Deals & Cases
DR & AJU Acts for the Government to Confirm That Cable Car Transportation Services for Tourism Is Subject to VAT
Article 26(7) of the previous Value-Added Tax Act (prior to the current version amended pursuant to Law No. 16101 on December 31, 2018) provided that passenger transportation services to be exempted from value-added tax and that the scope of the passenger transportation services not exempted (taxable objects) shall be prescribed by Presidential Decree. Meanwhile, Article 37 of the Enforcement Decree of the previous Value-Added Tax Act (prior to the current version amended pursuant to Presidential Decree No. 29535 on February 12, 2019) set forth the scope of the passenger transportation services subject to tax, yet did not include certain transportation services for recreation purposes, such as a cruise ship and a cable car. Accordingly, it was possible to interpret the law as if a cruise ship and a cable car were tax-exempt.
Based on the above interpretation, a cable car operator made a claim for tax reassessment seeking a refund of the paid VAT which was taxed on the payment made to the cable car operator for its services. When the tax authorities denied this claim, the cable car operator initiated an action against the tax authorities to revoke the determination of denial. At the court of first instance, the court rendered the judgment that, based on the opinion given by the commissioner of the Statistics Korea (part of the Ministry of Strategy and Finance), the tax authorities’ rectification denial was without merit. The court found that the cable car transportation services would fall under “other industrial activities that regularly transport passengers over the land in the city and the suburbs” pursuant to the classification made by the Korea Standard Industrial Classifications, and categorizing it as taxable would be broadly interpreting the law or make an inference thereof.

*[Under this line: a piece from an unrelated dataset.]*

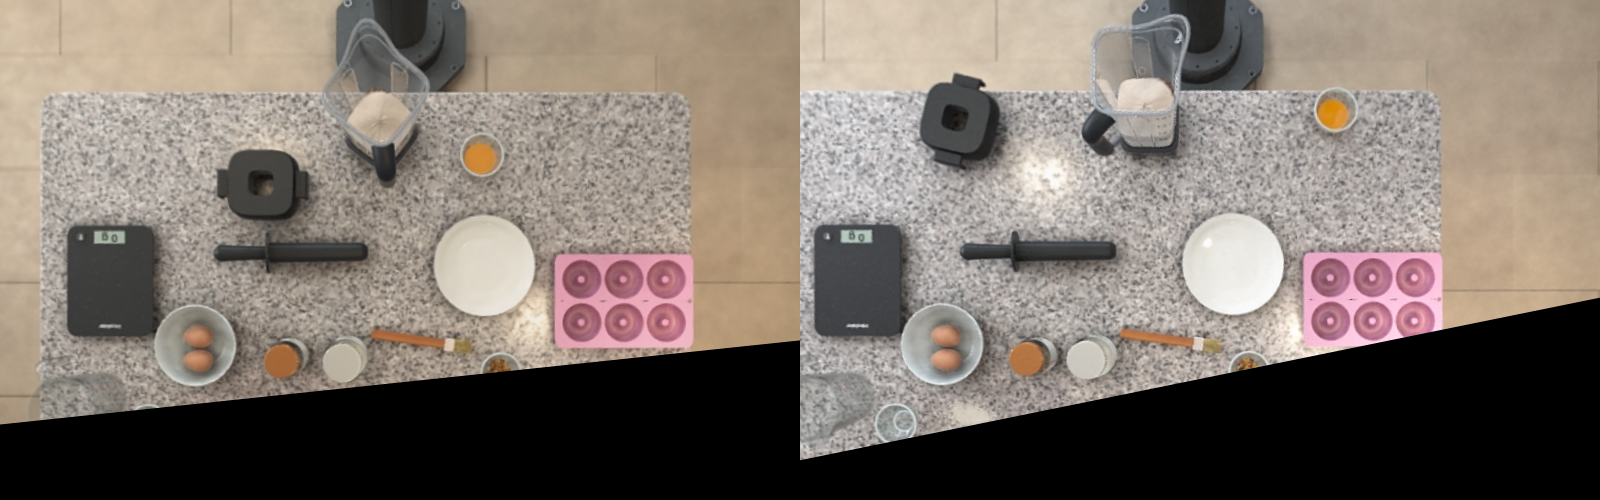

DR & AJU, on behalf of the tax authorities on its appeal, argued the following: (i) consideration should be made as to what kind of services are exempt from tax based on all circumstances and characteristics, (ii) a tourism cable car includes part of characteristics of passenger transport but its main character is to provide tourism service, and (iii) tourism cable car transportation belongs to services related to other recreation services that are not classified by Korea Standard Industrial Classification.
The appellate court accepted the above arguments made by DR & AJU and reversed the lower court’s judgment and found that the tax authorities’ denial was valid. Furthermore, the VAT Enforcement Decree was amended as of February 12, 2019, to expressly exclude transportations for recreational purposes such as cable cars and cruise ships from taxable transportation.
This was the first case that expressly determined whether recreational transportation services are subject to tax and the ripple effect thereof was significant. Additionally, this case was important in providing a standard of judgment to determine the nature of a service where the service has many characteristics combined.